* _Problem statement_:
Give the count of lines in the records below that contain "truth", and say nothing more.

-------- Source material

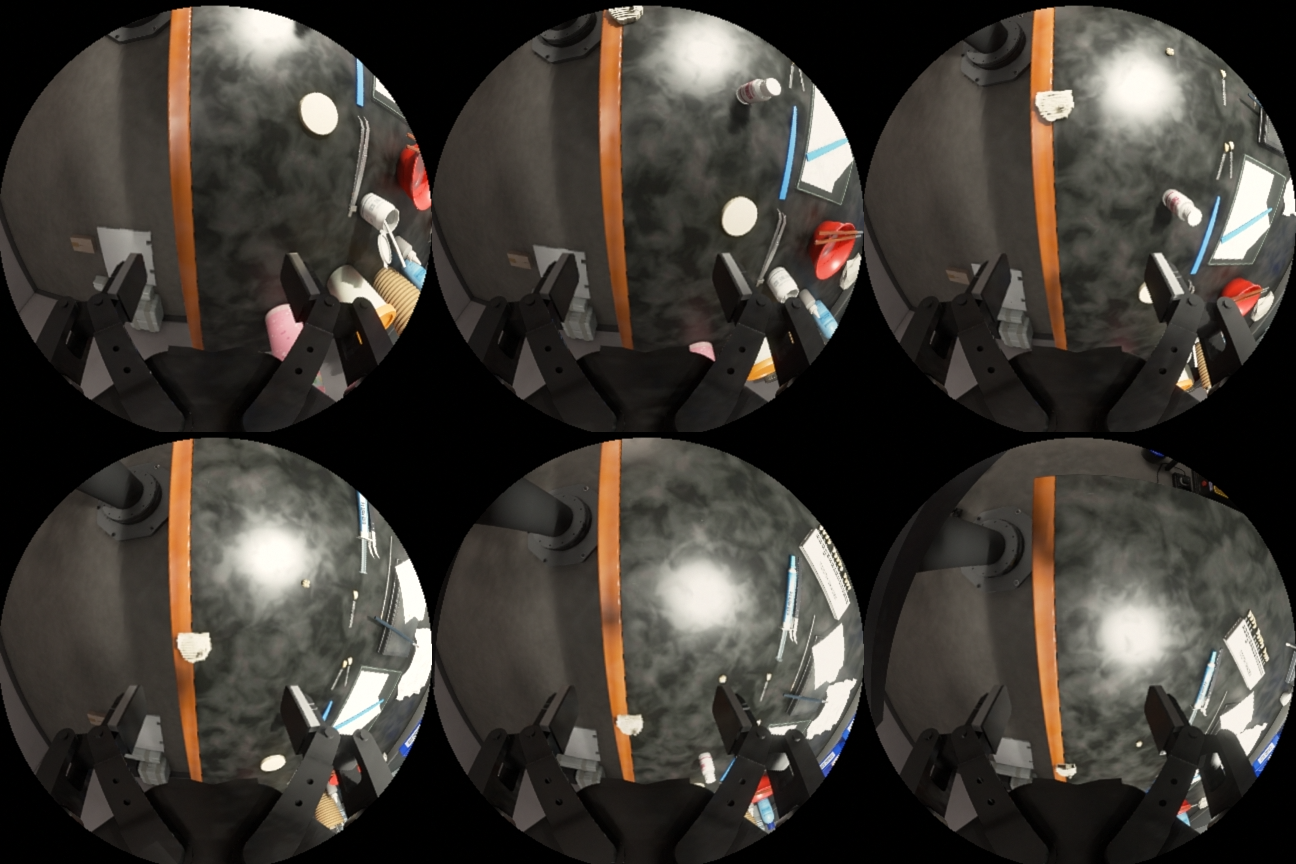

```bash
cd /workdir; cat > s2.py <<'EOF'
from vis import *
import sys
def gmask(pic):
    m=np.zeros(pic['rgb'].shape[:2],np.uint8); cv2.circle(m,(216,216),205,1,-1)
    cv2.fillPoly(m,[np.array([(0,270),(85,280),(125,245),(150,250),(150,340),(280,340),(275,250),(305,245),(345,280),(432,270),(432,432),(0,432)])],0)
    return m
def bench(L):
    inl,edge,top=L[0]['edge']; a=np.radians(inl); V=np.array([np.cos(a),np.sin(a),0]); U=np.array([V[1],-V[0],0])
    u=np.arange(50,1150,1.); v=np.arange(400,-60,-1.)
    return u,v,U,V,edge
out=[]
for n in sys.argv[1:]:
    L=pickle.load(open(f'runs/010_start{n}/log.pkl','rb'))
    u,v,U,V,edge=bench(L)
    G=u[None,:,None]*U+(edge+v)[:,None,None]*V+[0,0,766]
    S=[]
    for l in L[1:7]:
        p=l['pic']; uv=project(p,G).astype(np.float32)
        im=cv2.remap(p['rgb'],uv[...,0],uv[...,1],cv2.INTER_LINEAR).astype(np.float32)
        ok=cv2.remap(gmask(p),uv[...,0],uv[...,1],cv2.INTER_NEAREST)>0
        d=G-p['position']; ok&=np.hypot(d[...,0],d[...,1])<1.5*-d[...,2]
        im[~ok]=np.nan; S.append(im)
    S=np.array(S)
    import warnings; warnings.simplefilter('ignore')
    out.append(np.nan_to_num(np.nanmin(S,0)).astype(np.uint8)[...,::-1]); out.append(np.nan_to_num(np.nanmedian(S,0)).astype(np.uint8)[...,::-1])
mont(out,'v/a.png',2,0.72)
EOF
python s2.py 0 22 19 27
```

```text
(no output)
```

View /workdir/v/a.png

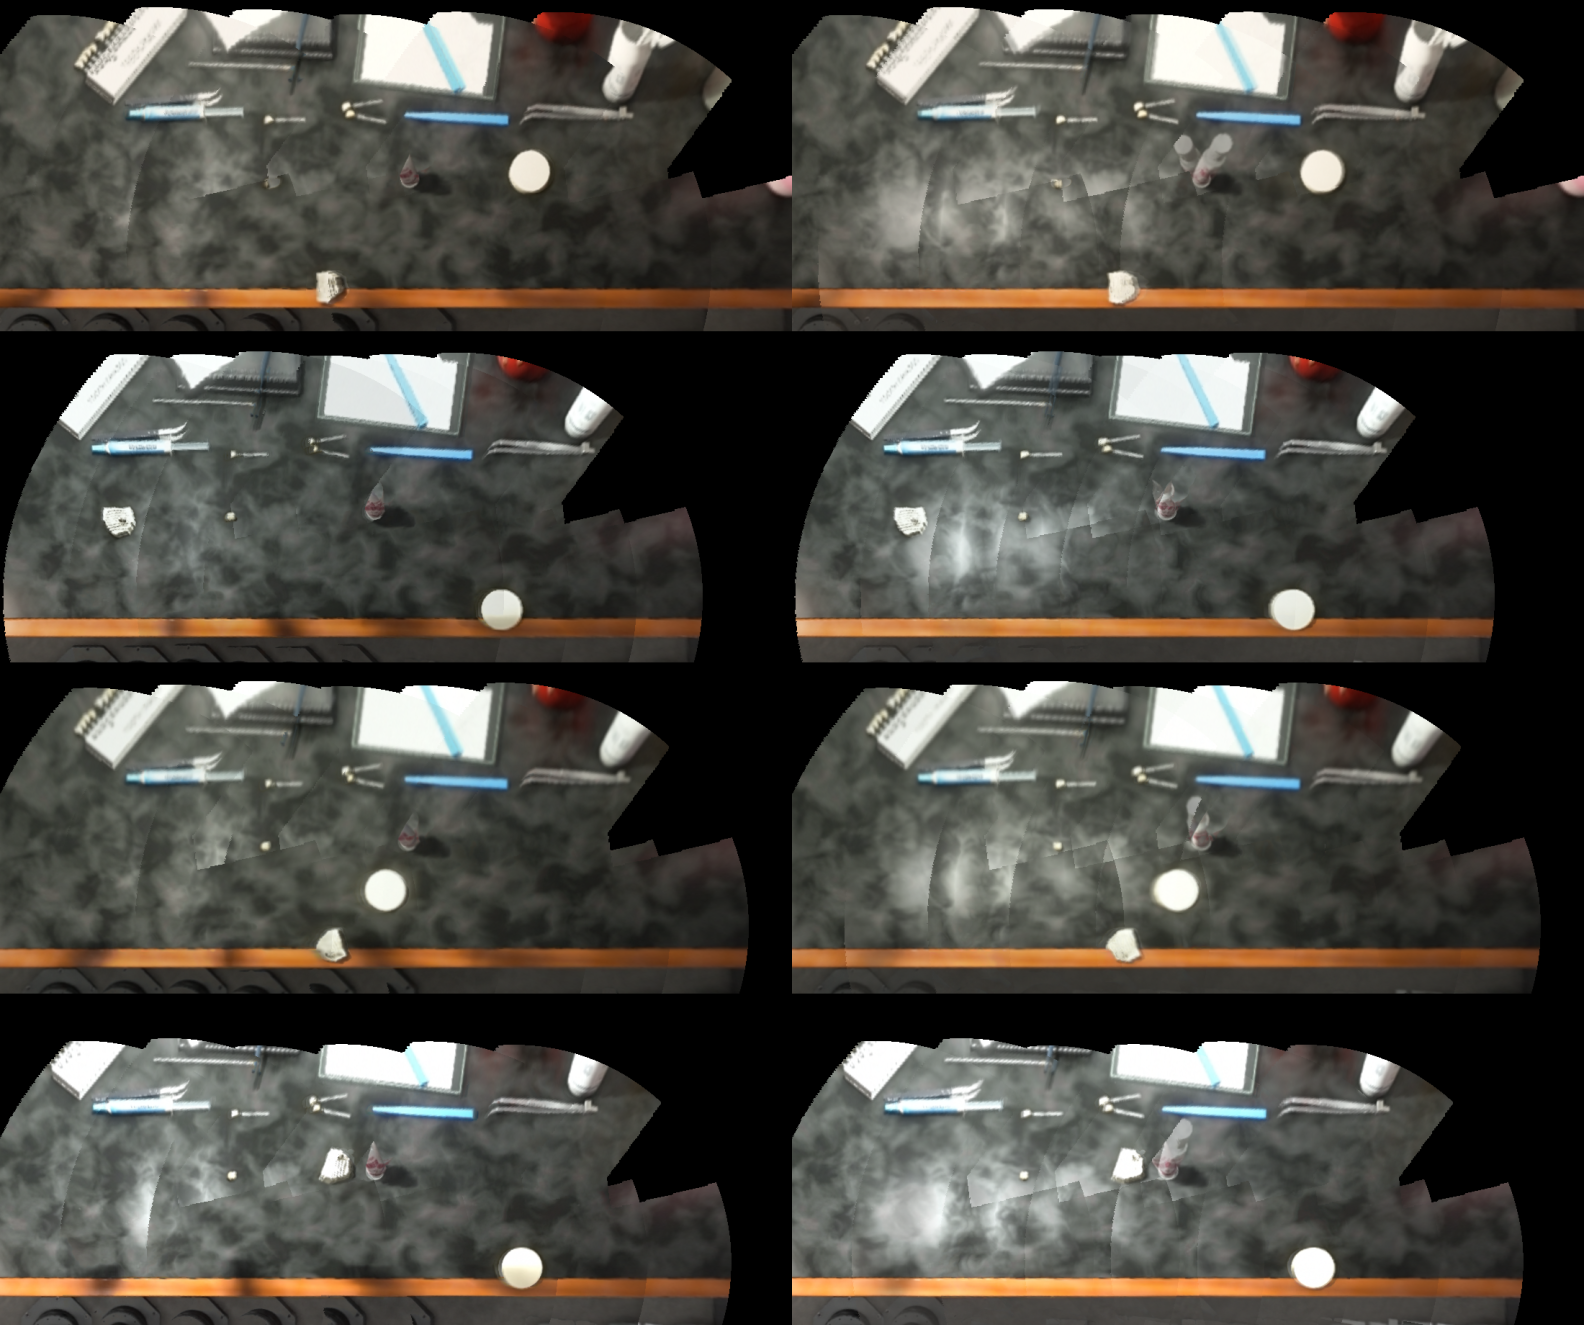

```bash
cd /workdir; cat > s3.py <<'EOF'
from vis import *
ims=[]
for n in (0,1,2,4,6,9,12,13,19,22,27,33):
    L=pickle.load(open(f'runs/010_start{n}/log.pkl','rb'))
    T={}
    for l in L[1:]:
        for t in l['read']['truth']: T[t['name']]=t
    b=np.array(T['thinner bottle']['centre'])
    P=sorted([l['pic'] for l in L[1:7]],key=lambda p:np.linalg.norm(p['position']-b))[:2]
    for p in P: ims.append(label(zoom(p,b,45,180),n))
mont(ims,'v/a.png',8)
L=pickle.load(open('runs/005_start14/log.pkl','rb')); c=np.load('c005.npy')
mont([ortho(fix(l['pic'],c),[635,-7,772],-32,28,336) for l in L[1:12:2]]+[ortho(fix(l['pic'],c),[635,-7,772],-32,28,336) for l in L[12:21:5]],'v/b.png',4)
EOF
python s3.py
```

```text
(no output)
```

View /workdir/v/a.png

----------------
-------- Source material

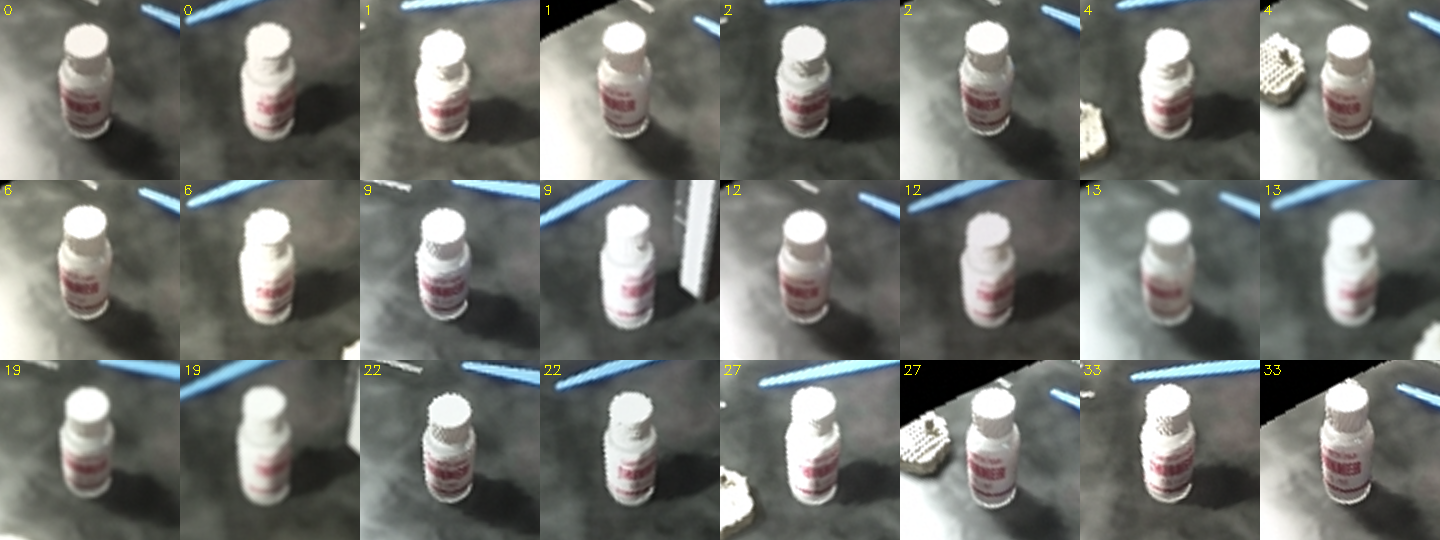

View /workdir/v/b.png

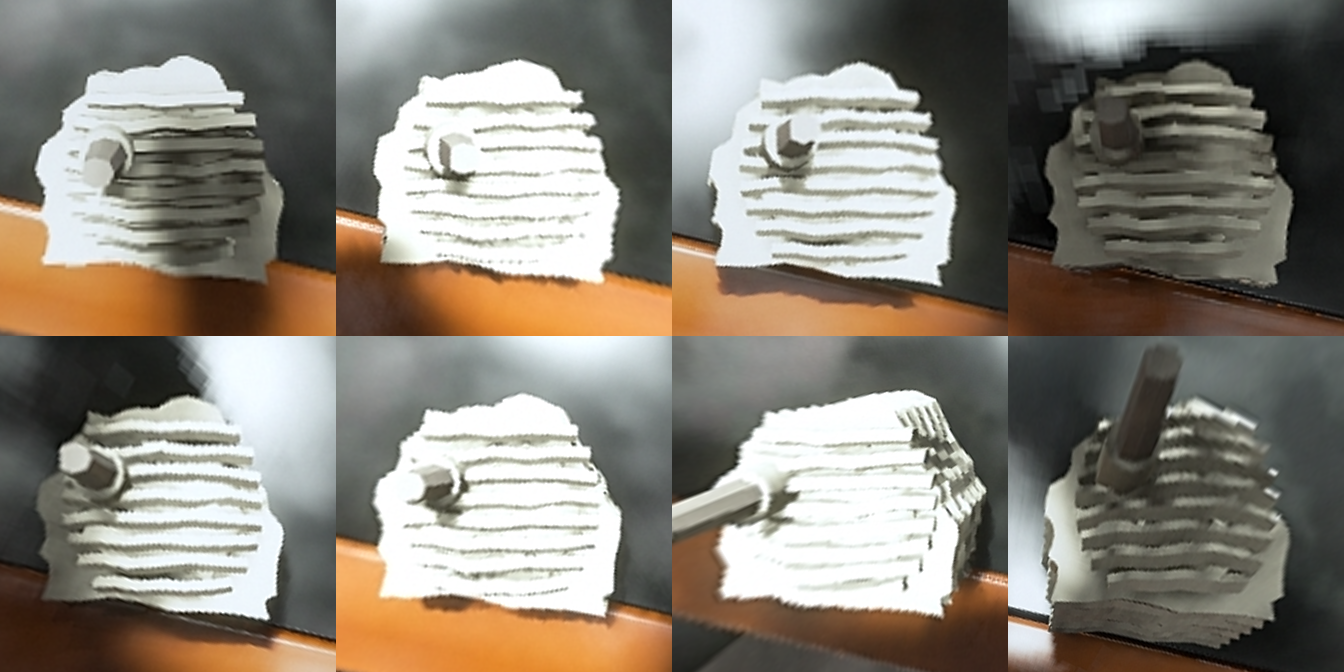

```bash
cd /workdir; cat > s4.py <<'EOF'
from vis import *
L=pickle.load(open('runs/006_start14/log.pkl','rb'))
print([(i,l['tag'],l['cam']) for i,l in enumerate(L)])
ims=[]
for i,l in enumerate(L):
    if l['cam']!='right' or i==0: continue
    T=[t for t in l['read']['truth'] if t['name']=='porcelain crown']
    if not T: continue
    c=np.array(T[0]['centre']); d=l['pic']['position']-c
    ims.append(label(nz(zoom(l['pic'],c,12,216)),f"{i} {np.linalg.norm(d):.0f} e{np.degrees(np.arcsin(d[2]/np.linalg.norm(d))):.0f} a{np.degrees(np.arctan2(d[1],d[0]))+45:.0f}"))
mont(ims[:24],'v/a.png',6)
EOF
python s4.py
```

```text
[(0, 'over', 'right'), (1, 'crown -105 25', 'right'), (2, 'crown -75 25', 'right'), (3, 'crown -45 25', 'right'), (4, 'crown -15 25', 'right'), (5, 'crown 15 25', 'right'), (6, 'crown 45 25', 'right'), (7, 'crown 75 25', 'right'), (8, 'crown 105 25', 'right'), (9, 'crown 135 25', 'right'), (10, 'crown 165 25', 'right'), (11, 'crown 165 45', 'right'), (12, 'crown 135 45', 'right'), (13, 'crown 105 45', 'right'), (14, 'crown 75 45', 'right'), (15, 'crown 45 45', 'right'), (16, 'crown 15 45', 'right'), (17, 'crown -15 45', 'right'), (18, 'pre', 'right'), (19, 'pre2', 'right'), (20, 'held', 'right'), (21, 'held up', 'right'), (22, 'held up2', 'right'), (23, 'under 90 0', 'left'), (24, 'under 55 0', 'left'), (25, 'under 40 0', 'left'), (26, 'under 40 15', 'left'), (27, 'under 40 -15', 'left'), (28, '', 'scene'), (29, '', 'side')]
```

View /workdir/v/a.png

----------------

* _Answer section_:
2